But that's not really his thing.
"I think when you first start, if you're tall and English and have kind of floppy hair, in England that is the box that you're put in," he says. "But I like movies because of Pacino, basically. I didn't grow up watching period dramas and being like, 'That's what I want to do!' "
As a kid, Pattinson was drawn to movies featuring "antihero characters" — unafraid protagonists who "weren't too influenced by everybody around them."
Pattinson became a teen heartthrob playing vampire Edward Cullen in the Twilight films. Once that franchise ended, he sought out complex roles in independent, art-house movies. "Playing characters in a moral gray area is much more exciting and satisfying to do," Pattinson says. "I've only really been able to find unusual parts in smaller movies."

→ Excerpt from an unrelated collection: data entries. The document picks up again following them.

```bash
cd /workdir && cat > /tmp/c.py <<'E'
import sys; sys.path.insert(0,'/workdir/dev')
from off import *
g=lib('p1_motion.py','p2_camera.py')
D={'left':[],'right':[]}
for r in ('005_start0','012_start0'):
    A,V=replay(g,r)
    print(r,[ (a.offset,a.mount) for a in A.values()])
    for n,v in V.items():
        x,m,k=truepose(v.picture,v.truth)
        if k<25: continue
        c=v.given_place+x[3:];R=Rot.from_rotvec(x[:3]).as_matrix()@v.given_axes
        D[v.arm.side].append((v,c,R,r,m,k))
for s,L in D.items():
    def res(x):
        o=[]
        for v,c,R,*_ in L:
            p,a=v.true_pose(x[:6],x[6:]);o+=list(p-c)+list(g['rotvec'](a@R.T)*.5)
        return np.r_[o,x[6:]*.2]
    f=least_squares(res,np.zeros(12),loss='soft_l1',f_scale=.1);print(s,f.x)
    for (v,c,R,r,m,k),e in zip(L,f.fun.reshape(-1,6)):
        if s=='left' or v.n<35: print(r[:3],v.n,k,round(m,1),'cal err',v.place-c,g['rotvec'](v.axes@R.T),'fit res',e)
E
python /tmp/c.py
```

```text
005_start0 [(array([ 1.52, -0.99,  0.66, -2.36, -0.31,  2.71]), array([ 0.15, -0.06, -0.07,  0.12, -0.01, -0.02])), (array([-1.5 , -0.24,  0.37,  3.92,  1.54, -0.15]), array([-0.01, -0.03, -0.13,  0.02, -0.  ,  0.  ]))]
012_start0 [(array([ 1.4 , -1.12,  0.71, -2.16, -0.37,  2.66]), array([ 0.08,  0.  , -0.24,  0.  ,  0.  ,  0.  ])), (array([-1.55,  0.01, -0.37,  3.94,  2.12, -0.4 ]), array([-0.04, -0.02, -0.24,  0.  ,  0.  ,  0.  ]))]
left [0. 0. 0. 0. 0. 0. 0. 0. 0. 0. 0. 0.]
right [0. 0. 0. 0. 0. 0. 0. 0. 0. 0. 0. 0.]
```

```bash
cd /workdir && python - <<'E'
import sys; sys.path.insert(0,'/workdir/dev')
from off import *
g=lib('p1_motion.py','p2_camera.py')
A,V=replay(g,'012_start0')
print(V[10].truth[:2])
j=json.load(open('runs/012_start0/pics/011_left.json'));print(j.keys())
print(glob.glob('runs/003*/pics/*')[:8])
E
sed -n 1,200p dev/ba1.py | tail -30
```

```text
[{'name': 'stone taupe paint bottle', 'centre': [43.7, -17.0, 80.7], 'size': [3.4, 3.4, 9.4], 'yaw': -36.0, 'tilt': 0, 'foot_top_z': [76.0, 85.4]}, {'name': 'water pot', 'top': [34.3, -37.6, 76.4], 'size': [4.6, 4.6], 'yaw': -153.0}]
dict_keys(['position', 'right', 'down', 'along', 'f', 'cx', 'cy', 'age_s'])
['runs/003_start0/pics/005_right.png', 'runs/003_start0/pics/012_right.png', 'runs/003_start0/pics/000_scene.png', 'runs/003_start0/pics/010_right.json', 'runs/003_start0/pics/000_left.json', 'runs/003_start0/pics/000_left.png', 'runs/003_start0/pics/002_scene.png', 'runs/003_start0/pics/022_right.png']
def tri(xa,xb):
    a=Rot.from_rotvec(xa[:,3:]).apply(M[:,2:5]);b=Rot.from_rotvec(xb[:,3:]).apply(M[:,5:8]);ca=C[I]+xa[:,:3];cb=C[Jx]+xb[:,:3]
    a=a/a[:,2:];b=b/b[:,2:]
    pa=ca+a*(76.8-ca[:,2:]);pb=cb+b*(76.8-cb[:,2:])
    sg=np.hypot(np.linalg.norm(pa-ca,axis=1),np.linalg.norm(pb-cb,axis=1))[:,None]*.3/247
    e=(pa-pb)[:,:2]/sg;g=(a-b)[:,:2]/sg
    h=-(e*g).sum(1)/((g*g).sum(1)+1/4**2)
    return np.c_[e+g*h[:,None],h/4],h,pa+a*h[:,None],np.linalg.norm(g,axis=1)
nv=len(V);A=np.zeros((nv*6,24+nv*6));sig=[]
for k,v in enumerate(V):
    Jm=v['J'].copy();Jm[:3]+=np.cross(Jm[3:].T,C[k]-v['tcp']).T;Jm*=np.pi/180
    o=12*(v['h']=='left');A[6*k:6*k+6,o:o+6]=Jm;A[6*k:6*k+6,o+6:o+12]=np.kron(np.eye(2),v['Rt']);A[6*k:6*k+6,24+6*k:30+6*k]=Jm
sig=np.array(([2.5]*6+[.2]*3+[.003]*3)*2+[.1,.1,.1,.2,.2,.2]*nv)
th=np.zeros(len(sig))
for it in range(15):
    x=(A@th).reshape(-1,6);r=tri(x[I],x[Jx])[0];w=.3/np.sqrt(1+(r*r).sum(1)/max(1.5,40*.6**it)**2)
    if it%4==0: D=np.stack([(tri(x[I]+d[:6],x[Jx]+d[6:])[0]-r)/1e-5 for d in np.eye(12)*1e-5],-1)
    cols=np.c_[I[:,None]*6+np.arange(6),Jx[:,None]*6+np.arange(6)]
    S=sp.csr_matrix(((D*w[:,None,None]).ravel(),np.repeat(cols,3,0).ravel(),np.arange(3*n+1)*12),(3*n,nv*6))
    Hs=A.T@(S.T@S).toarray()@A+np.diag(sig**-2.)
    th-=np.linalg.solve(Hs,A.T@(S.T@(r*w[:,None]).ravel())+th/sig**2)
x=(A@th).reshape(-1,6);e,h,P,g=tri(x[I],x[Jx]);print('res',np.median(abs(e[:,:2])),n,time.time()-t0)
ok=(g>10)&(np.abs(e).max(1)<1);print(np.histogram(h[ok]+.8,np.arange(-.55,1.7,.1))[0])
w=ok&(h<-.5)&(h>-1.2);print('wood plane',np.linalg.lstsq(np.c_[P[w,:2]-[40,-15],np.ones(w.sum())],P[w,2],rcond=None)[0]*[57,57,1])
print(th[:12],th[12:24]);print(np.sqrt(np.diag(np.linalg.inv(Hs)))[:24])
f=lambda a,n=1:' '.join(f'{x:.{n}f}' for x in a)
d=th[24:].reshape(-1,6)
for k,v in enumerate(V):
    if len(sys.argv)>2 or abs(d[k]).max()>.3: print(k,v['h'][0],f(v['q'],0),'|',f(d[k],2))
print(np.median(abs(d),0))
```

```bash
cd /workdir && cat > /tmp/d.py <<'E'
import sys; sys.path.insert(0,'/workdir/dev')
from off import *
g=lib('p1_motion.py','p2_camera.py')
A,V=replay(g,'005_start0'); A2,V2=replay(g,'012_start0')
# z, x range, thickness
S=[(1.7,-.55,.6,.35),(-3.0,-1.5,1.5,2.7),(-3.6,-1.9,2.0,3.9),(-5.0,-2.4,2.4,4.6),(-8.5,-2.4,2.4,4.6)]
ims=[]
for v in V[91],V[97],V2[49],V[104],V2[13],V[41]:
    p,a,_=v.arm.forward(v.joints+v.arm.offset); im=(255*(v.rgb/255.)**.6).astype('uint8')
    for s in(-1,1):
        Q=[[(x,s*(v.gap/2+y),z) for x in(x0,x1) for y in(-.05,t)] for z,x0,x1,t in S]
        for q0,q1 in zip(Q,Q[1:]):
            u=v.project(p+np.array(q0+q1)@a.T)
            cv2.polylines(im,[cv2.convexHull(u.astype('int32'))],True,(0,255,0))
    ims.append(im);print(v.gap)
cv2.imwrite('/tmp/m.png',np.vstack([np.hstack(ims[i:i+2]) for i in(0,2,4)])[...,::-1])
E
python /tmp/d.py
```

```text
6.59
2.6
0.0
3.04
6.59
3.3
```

Pattinson's latest film, The Lighthouse, directed by Robert Eggers, is a two-character story set in the 1890s, in a lighthouse on a desolate rock off the coast of New England. Willem Dafoe plays the old lighthouse keeper, and Pattinson is his young apprentice. As the island is hit by a fierce storm, the two men begin to lose track of time — and their grip on reality.
"The character doesn't know who he is, or where he is, or what's going on, and it's just infuriating him," Pattinson says. "For performance stuff, these are the parts that you always look for. ... You know that there's no kind of upper limit in what you can do with them."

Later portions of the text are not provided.